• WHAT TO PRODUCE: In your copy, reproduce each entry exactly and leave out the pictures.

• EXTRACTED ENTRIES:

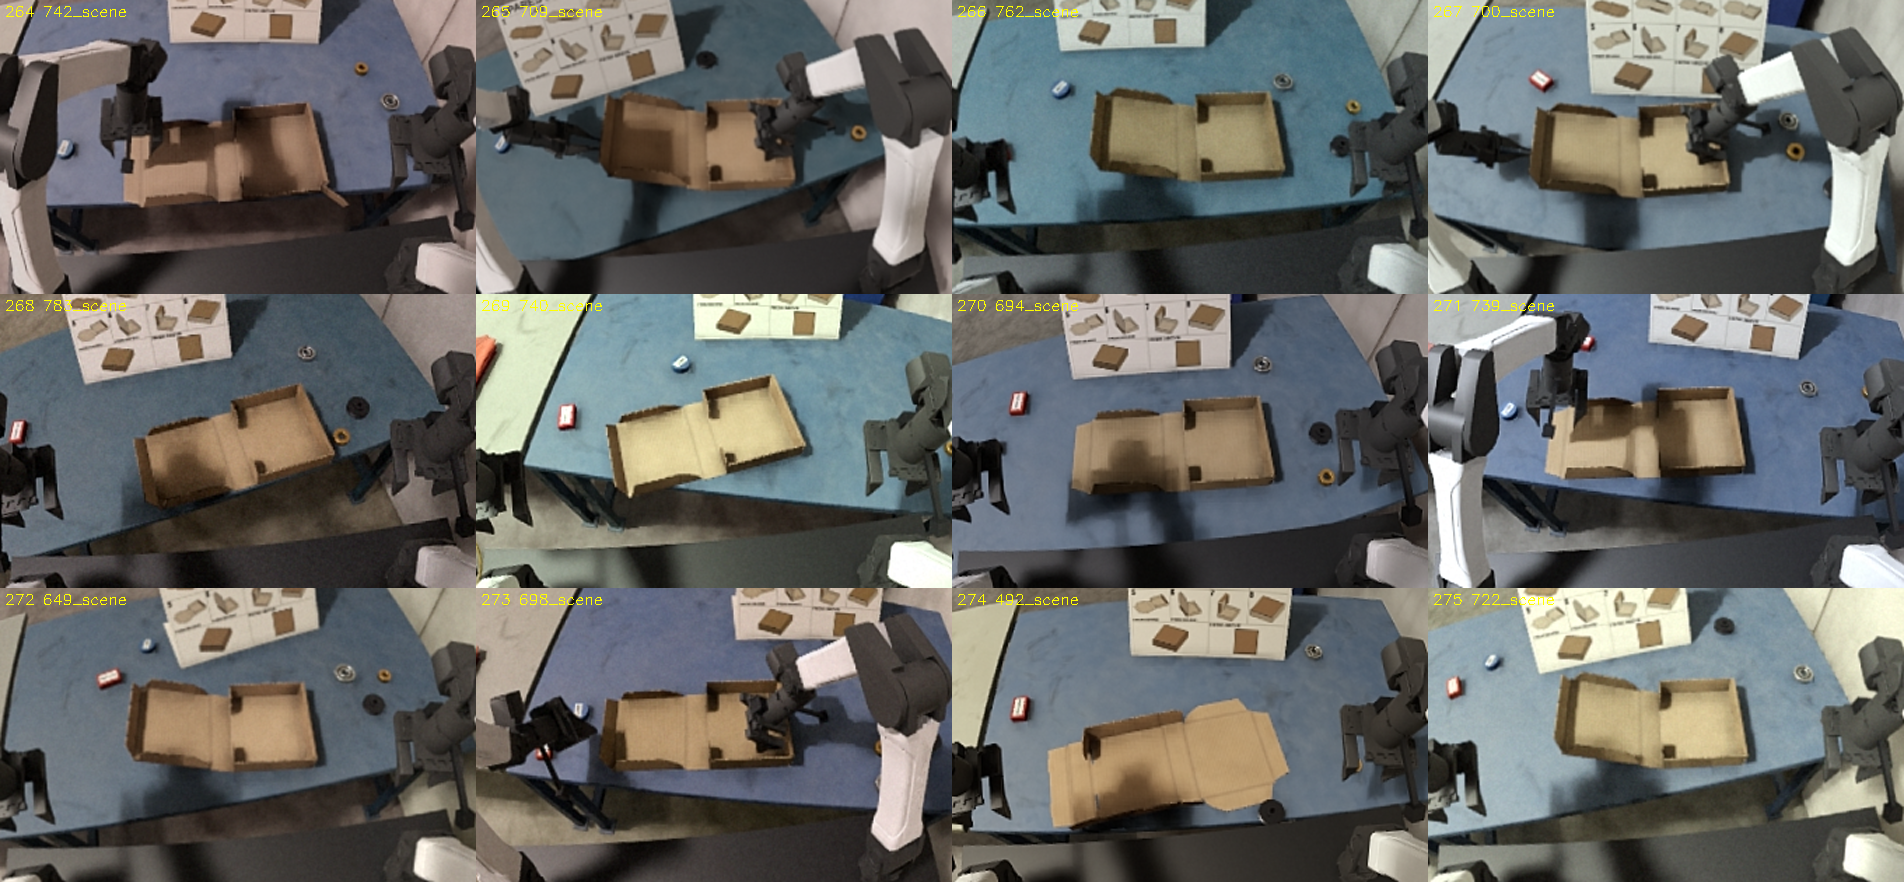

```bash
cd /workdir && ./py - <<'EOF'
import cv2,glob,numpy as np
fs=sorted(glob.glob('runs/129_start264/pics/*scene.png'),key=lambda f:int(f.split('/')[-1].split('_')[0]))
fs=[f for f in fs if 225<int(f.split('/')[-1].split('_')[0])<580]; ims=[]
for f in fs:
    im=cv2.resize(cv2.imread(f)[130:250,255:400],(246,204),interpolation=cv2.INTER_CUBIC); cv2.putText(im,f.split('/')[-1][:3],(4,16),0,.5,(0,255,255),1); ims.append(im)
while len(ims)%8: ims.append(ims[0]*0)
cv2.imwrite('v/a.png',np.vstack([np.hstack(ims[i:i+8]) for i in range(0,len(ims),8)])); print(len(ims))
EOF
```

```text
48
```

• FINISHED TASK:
```bash
cd /workdir && ./py - <<'EOF'
import cv2,glob,numpy as np
fs=sorted(glob.glob('runs/129_start264/pics/*scene.png'),key=lambda f:int(f.split('/')[-1].split('_')[0]))
fs=[f for f in fs if 225<int(f.split('/')[-1].split('_')[0])<580]; ims=[]
for f in fs:
    im=cv2.resize(cv2.imread(f)[130:250,255:400],(246,204),interpolation=cv2.INTER_CUBIC); cv2.putText(im,f.split('/')[-1][:3],(4,16),0,.5,(0,255,255),1); ims.append(im)
while len(ims)%8: ims.append(ims[0]*0)
cv2.imwrite('v/a.png',np.vstack([np.hstack(ims[i:i+8]) for i in range(0,len(ims),8)])); print(len(ims))
EOF
```

```text
48
```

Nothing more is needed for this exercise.